磷酸化HP1α介导异染色质相分离的分子特征：位点特异性机制及其与染色质/DNA互作研究

《Communications Biology》：Revealing site-specific molecular features mediating contacts of heterochromatin protein 1 α (HP1α) and the interactions with chromatin and DNA in LLPS environments

【字体： 大 中 小 】 时间：2025年12月12日 来源：Communications Biology 5.1

　　

在真核细胞中，异染色质作为基因沉默的关键结构域，其动态组装受到多种效应蛋白和表观遗传修饰的精密调控。异染色质蛋白1（HP1）家族作为核心效应蛋白，通过形成相分离凝聚体参与异染色质的空间组织，但磷酸化修饰如何精确调控HP1α的相分离行为及其与染色质的互作机制尚不清晰。近日发表于《Communications Biology》的研究通过多尺度技术联合分析，揭示了磷酸化HP1α（pHP1α）在相分离环境中的分子作用模式，为理解异染色质动态调控提供了原子水平的新见解。

本研究综合运用核磁共振光谱（NMR）、分子动力学模拟（MD）、共聚焦显微镜和荧光漂白恢复（FRAP）技术，系统分析了pHP1α的相分离动力学及其与端粒核小体阵列、经典Widom 601核小体阵列和游离DNA的相互作用。研究团队首先通过共表达HP1α与酪蛋白激酶II（CKII）获得N端丝氨酸（S11-S14）磷酸化的pHP1α，并利用多维NMR实验解析其溶液结构。进一步通过滴定实验和分子动力学模拟，阐明了pHP1α在不同离子强度下的自聚集机制，并比较了其与不同压缩状态的染色质纤维的互作特征。

磷酸化不改变HP1α整体结构但调控其相分离能力

通过对比磷酸化与非磷酸化HP1α的二维¹H-¹⁵N HSQC谱图，研究发现磷酸化并未显著改变蛋白的整体折叠状态，但特异性影响了NTE及其邻近区域的化学环境。在KCl诱导的相分离实验中，pHP1α在低盐浓度（0-75 mM KCl）下形成动态液滴，其FRAP恢复曲线表明凝聚体具有液体流动性。NMR化学位移扰动（CSP）分析显示，磷酸化丝氨酸（pSer）、NTE中的带正电残基（K6、R7）以及铰链区的碱性残基（K69、K72等）在相分离过程中发生显著信号衰减，提示这些区域参与分子间静电相互作用。分子动力学模拟进一步验证了pSer与铰链区残基（如K84、R82）形成的盐桥是驱动pHP1α自聚集的关键力量。

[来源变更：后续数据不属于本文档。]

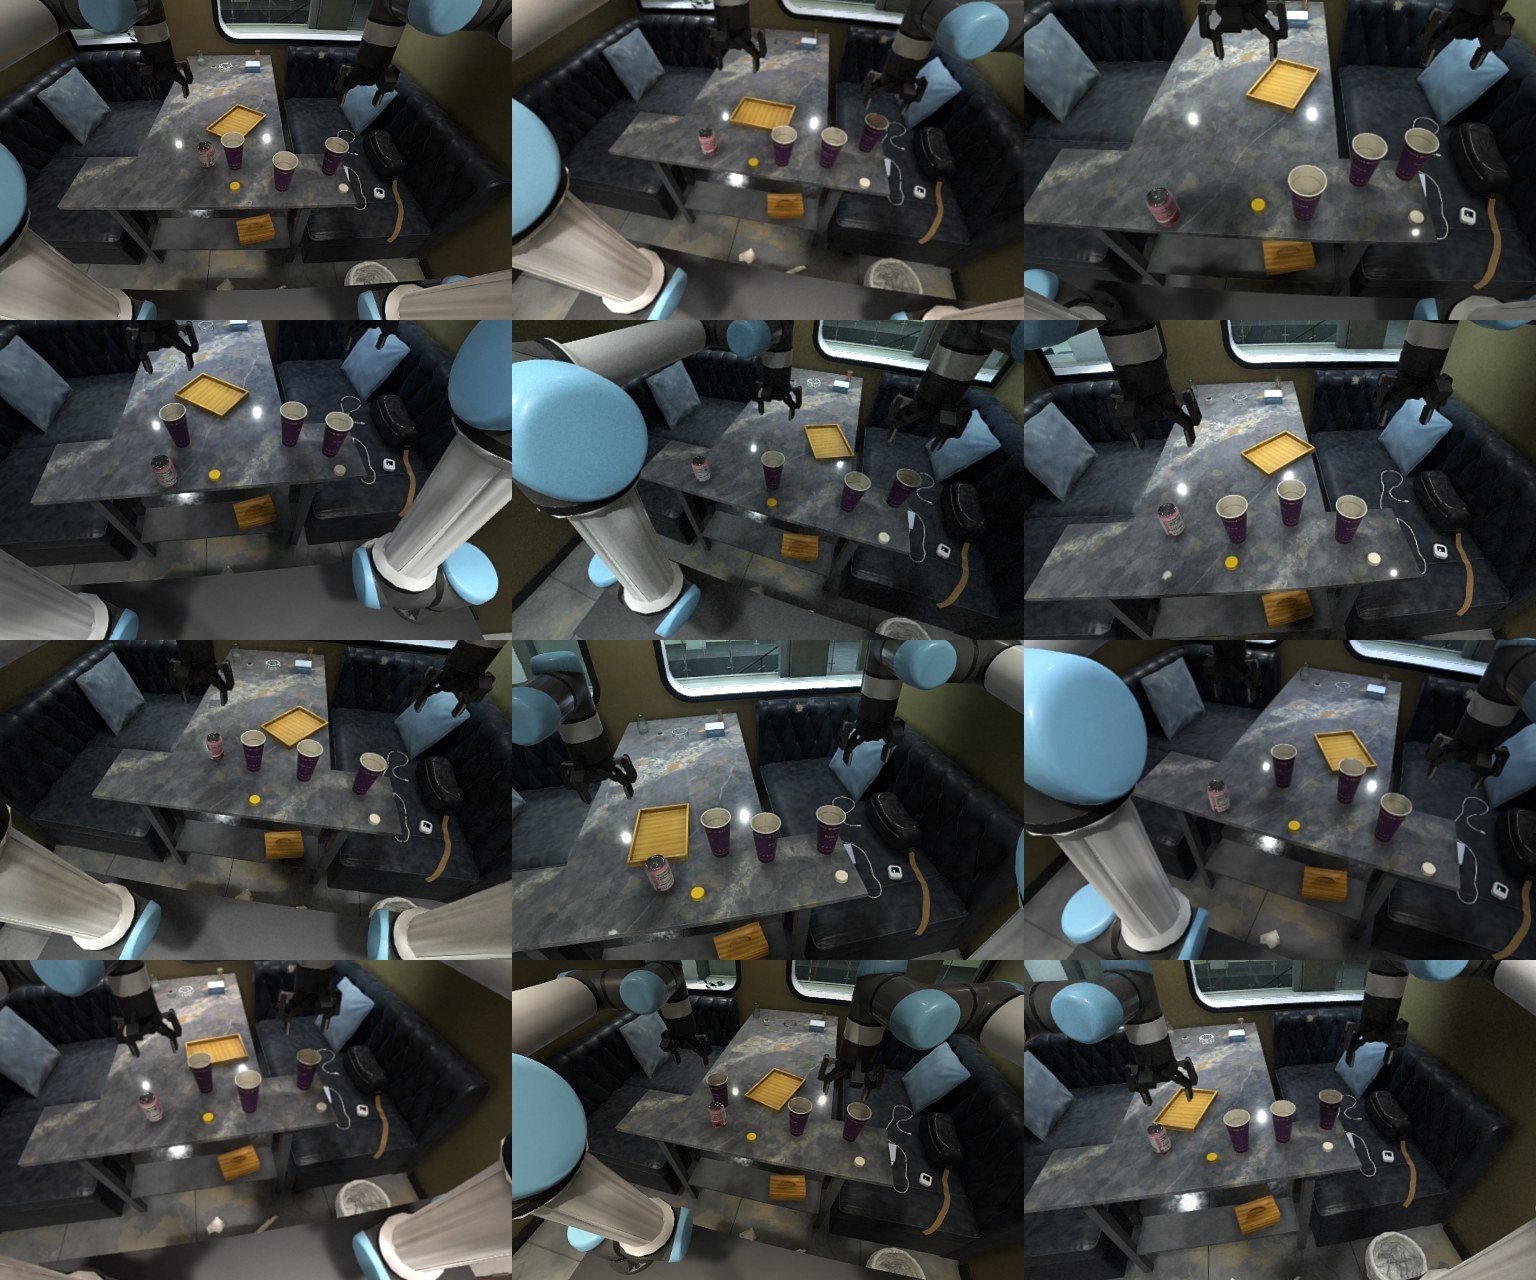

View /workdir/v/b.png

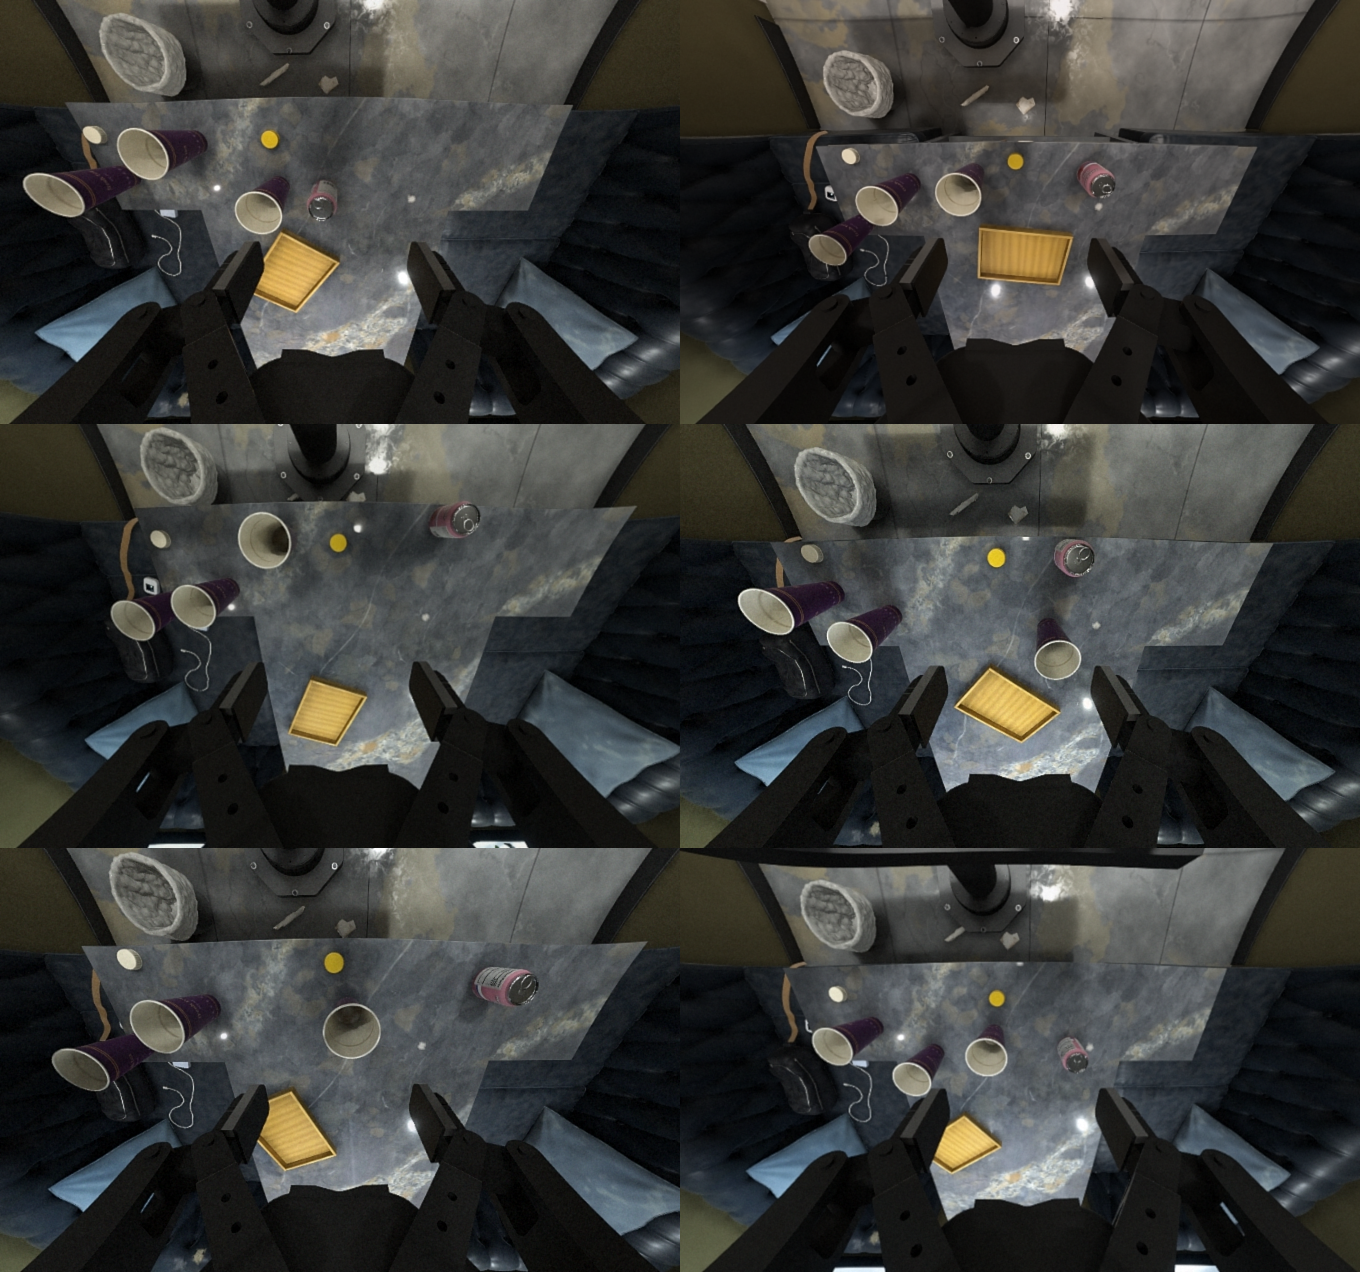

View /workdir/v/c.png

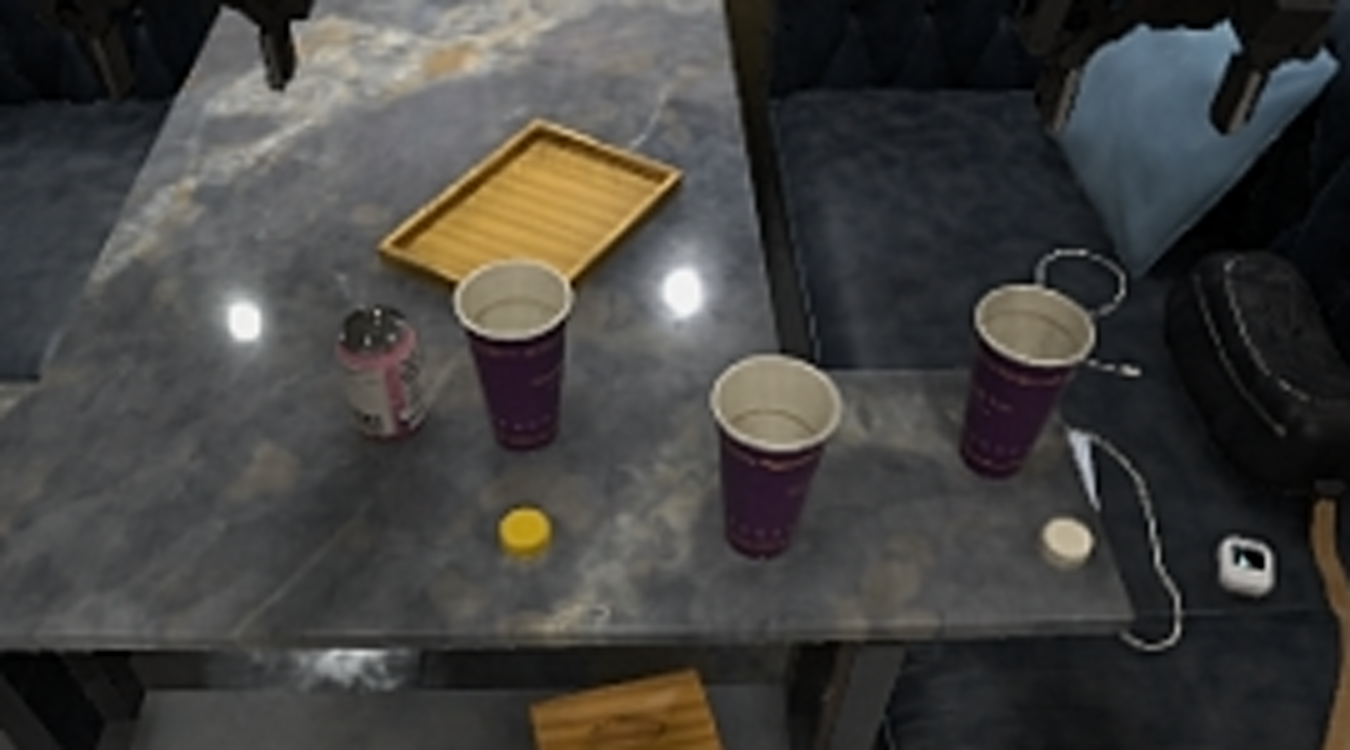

pHP1α与核小体阵列的相分离由自聚集和特异性识别共同驱动

针对端粒核小体阵列（具有柱状紧凑结构）和Widom 601核小体阵列（呈现锯齿状开放构象）的对比实验表明，pHP1α可通过其CD域特异性结合H3K9me3修饰的组蛋白H3尾巴，而NTE-铰链区互作则调控染色质纤维的压缩程度。在端粒核小体阵列中，紧密堆叠的核小体使H3K9me3尾巴空间邻近，增强了pHP1α的桥接作用，导致更强的相分离信号。NMR滴定显示，CD域残基（如W41、Y20）在结合核小体后发生显著CSP变化，印证了其通过芳香笼结构与H3K9me3的阳离子-π相互作用。相比之下，开放构象的Widom 601阵列中pHP1α的自聚集作用较弱，说明染色质空间结构可调控HP1蛋白的相分离效率。

DNA通过竞争性结合铰链区调控pHP1α相分离

研究发现游离DNA可抑制pHP1α的相分离，其机制不同于野生型HP1α的DNA促进效应。NMR谱图分析表明，DNA添加后pHP1α的NTE区域出现显著CSP变化，而铰链区信号衰减较弱，提示磷酸化NTE通过占据铰链区的正电残基位点，阻断了DNA与铰链区的静电吸引。这种竞争性作用削弱了pHP1α的自聚集能力，凸显了磷酸化修饰在精确调控HP1α与核酸互作中的分子开关功能。

结论与展望

本研究系统阐明了pHP1α通过NTE-铰链区互作驱动自聚集、通过CD域识别H3K9me3核小体、并与DNA竞争性互作的分子蓝图，揭示了磷酸化修饰在相分离调控中的核心地位。特别值得注意的是，端粒染色质的独特柱状结构通过增强pHP1α的桥接效率，可能对端粒帽结构的维持具有生理意义。该工作不仅深化了对异染色质动态组装的物理化学理解，也为探索HP1家族蛋白在基因沉默、DNA损伤应答等过程中的功能差异提供了新范式。未来针对HP1β和HP1γ与核小体互作的比较研究，将进一步揭示HP1蛋白功能多样性的结构基础。